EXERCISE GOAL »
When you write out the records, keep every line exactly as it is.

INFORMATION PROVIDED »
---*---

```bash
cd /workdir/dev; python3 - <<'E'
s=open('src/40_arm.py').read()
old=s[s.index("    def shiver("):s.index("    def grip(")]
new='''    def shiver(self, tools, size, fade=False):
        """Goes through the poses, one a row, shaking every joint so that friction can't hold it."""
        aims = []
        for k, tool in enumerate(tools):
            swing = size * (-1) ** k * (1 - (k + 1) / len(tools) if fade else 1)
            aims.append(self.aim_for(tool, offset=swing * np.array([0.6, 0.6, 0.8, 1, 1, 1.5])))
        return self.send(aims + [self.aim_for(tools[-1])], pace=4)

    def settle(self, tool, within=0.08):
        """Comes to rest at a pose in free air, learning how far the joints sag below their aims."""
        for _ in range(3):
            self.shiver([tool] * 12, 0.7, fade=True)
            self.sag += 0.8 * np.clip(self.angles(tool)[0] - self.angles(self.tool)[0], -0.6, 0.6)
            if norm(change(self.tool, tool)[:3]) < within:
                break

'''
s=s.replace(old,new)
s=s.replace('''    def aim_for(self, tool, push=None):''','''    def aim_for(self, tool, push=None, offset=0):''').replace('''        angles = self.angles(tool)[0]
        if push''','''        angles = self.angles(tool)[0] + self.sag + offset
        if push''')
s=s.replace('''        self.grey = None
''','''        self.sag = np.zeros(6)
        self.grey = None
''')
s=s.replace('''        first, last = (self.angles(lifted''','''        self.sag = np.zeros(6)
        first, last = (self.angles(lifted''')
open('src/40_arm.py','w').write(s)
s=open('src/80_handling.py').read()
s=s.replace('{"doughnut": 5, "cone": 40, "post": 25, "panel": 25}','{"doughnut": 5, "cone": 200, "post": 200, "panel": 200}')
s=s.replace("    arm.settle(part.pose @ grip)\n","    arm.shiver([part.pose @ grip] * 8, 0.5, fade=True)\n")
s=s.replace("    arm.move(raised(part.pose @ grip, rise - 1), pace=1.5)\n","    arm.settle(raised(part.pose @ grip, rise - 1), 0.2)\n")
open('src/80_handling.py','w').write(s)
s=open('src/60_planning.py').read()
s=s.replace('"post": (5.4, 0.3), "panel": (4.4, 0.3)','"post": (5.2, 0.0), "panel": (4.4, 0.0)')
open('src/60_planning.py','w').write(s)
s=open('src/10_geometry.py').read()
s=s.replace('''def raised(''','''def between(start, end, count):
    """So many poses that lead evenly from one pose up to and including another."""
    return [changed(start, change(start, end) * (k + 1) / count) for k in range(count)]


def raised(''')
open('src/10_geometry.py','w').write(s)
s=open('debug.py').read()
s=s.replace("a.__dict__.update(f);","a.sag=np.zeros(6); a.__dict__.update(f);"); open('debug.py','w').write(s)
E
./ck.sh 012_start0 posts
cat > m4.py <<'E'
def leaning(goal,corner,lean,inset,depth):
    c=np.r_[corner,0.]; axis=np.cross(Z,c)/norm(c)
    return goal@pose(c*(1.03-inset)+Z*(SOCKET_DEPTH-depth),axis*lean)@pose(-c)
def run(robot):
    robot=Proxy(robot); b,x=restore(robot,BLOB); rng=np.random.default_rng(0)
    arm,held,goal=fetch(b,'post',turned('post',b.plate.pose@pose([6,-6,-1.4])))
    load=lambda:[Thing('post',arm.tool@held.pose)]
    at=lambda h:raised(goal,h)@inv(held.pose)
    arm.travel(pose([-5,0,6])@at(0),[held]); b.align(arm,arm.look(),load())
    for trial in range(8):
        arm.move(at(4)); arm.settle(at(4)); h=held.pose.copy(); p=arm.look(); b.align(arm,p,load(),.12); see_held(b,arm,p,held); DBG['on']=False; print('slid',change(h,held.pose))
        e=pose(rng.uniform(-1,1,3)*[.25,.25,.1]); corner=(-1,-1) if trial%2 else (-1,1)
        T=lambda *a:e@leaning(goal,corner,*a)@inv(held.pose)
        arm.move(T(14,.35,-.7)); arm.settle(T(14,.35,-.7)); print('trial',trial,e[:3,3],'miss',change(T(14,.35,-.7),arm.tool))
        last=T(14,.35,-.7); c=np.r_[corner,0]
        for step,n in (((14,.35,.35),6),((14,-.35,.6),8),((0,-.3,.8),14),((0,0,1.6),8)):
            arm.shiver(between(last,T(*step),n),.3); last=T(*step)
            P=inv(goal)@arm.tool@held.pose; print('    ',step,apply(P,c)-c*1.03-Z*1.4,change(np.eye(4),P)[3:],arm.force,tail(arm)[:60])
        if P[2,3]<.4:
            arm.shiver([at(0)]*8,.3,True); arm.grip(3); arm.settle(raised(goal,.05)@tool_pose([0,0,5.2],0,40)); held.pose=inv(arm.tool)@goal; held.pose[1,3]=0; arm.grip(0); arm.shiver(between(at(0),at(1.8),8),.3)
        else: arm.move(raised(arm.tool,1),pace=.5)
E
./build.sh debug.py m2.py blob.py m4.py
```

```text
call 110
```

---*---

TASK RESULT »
```bash
cd /workdir/dev; python3 - <<'E'
s=open('src/40_arm.py').read()
old=s[s.index("    def shiver("):s.index("    def grip(")]
new='''    def shiver(self, tools, size, fade=False):
        """Goes through the poses, one a row, shaking every joint so that friction can't hold it."""
        aims = []
        for k, tool in enumerate(tools):
            swing = size * (-1) ** k * (1 - (k + 1) / len(tools) if fade else 1)
            aims.append(self.aim_for(tool, offset=swing * np.array([0.6, 0.6, 0.8, 1, 1, 1.5])))
        return self.send(aims + [self.aim_for(tools[-1])], pace=4)

    def settle(self, tool, within=0.08):
        """Comes to rest at a pose in free air, learning how far the joints sag below their aims."""
        for _ in range(3):
            self.shiver([tool] * 12, 0.7, fade=True)
            self.sag += 0.8 * np.clip(self.angles(tool)[0] - self.angles(self.tool)[0], -0.6, 0.6)
            if norm(change(self.tool, tool)[:3]) < within:
                break

'''
s=s.replace(old,new)
s=s.replace('''    def aim_for(self, tool, push=None):''','''    def aim_for(self, tool, push=None, offset=0):''').replace('''        angles = self.angles(tool)[0]
        if push''','''        angles = self.angles(tool)[0] + self.sag + offset
        if push''')
s=s.replace('''        self.grey = None
''','''        self.sag = np.zeros(6)
        self.grey = None
''')
s=s.replace('''        first, last = (self.angles(lifted''','''        self.sag = np.zeros(6)
        first, last = (self.angles(lifted''')
open('src/40_arm.py','w').write(s)
s=open('src/80_handling.py').read()
s=s.replace('{"doughnut": 5, "cone": 40, "post": 25, "panel": 25}','{"doughnut": 5, "cone": 200, "post": 200, "panel": 200}')
s=s.replace("    arm.settle(part.pose @ grip)\n","    arm.shiver([part.pose @ grip] * 8, 0.5, fade=True)\n")
s=s.replace("    arm.move(raised(part.pose @ grip, rise - 1), pace=1.5)\n","    arm.settle(raised(part.pose @ grip, rise - 1), 0.2)\n")
open('src/80_handling.py','w').write(s)
s=open('src/60_planning.py').read()
s=s.replace('"post": (5.4, 0.3), "panel": (4.4, 0.3)','"post": (5.2, 0.0), "panel": (4.4, 0.0)')
open('src/60_planning.py','w').write(s)
s=open('src/10_geometry.py').read()
s=s.replace('''def raised(''','''def between(start, end, count):
    """So many poses that lead evenly from one pose up to and including another."""
    return [changed(start, change(start, end) * (k + 1) / count) for k in range(count)]


def raised(''')
open('src/10_geometry.py','w').write(s)
s=open('debug.py').read()
s=s.replace("a.__dict__.update(f);","a.sag=np.zeros(6); a.__dict__.update(f);"); open('debug.py','w').write(s)
E
./ck.sh 012_start0 posts
cat > m4.py <<'E'
def leaning(goal,corner,lean,inset,depth):
    c=np.r_[corner,0.]; axis=np.cross(Z,c)/norm(c)
    return goal@pose(c*(1.03-inset)+Z*(SOCKET_DEPTH-depth),axis*lean)@pose(-c)
def run(robot):
    robot=Proxy(robot); b,x=restore(robot,BLOB); rng=np.random.default_rng(0)
    arm,held,goal=fetch(b,'post',turned('post',b.plate.pose@pose([6,-6,-1.4])))
    load=lambda:[Thing('post',arm.tool@held.pose)]
    at=lambda h:raised(goal,h)@inv(held.pose)
    arm.travel(pose([-5,0,6])@at(0),[held]); b.align(arm,arm.look(),load())
    for trial in range(8):
        arm.move(at(4)); arm.settle(at(4)); h=held.pose.copy(); p=arm.look(); b.align(arm,p,load(),.12); see_held(b,arm,p,held); DBG['on']=False; print('slid',change(h,held.pose))
        e=pose(rng.uniform(-1,1,3)*[.25,.25,.1]); corner=(-1,-1) if trial%2 else (-1,1)
        T=lambda *a:e@leaning(goal,corner,*a)@inv(held.pose)
        arm.move(T(14,.35,-.7)); arm.settle(T(14,.35,-.7)); print('trial',trial,e[:3,3],'miss',change(T(14,.35,-.7),arm.tool))
        last=T(14,.35,-.7); c=np.r_[corner,0]
        for step,n in (((14,.35,.35),6),((14,-.35,.6),8),((0,-.3,.8),14),((0,0,1.6),8)):
            arm.shiver(between(last,T(*step),n),.3); last=T(*step)
            P=inv(goal)@arm.tool@held.pose; print('    ',step,apply(P,c)-c*1.03-Z*1.4,change(np.eye(4),P)[3:],arm.force,tail(arm)[:60])
        if P[2,3]<.4:
            arm.shiver([at(0)]*8,.3,True); arm.grip(3); arm.settle(raised(goal,.05)@tool_pose([0,0,5.2],0,40)); held.pose=inv(arm.tool)@goal; held.pose[1,3]=0; arm.grip(0); arm.shiver(between(at(0),at(1.8),8),.3)
        else: arm.move(raised(arm.tool,1),pace=.5)
E
./build.sh debug.py m2.py blob.py m4.py
```

```text
call 110
```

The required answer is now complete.